Tuesday, August 20, 2013

Jindal Anti-teacher Law Ruled Unconstitutional . . . Again

District Judge Ben Jones has ruled that Governor Jindal's Act 1 of 2012 violates a teacher's constitutional rights in two important ways according to the Monroe News Star account.

My congratulations to the Louisiana Association of Educators and LAE attorney Brian Blackwell for this important victory for teachers. Much credit should go to Judge Jones who refused to allow a teacher tenure hearing to be held in a "Knagaroo Court". Act 1 had set up a new procedure for teacher tenure hearings where two of the three hearing officers were to be selected by the school system superintendent and the school principal. These of course would be the persons that had already decided to dismiss the teacher. The judge said it would be "dumb" to consider this a fair hearing.

In addition, Judge Jones ruled that a provision in Act 1 that would have limited judicial review of a tenured teacher's dismissal was in violation of a teacher's property rights under the US Constitution.
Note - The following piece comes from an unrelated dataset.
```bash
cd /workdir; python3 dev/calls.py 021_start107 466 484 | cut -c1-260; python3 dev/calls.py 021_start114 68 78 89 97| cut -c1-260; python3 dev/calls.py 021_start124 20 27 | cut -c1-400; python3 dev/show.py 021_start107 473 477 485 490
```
This decision along with an earlier decision ruling Act 1 unconstitutional shows that our state judges believe that the teaching profession should get much more respect than was afforded to them by the Governor and the Legislature.

Jindal has now spent millions of our tax dollars on private lawyers defending the ill conceived ALEC legislation that was designed to reduce the employment status of a teacher to that of a teenage grocery store clerk. But the courts have found him to be wrong in almost all cases.

My opinion is that Governor Jindal's ramming through Act 1 and Act 2 in the 2012 legislative session, while thousands of concerned teachers were locked out of the state capitol will go down in history as one of the most viscous attacks on teachers in Louisiana history. A few legislators including John Bel Edwards warned at the time that much of the legislation was unconstitutional and violated teacher rights. But Jindal and his puppets in the legislature were determined to make teachers the scapegoats for all the alleged shortcomings of our education system. There was never consideration of the fact that parents should bear much of the responsibility for their child's performance in school. But of course parents are voters and Jindal's relentless pursuit of higher office dictates that he should never require that parents and voters be accountable. Nor is Jindal concerned that the amateur educators he has appointed (White and his TFA buddies) to make all the major decisions on education in Louisiana have made blunder after blunder in their headlong efforts to privatize education and de-professionalize teaching.

Teachers should never give up the fight for their profession!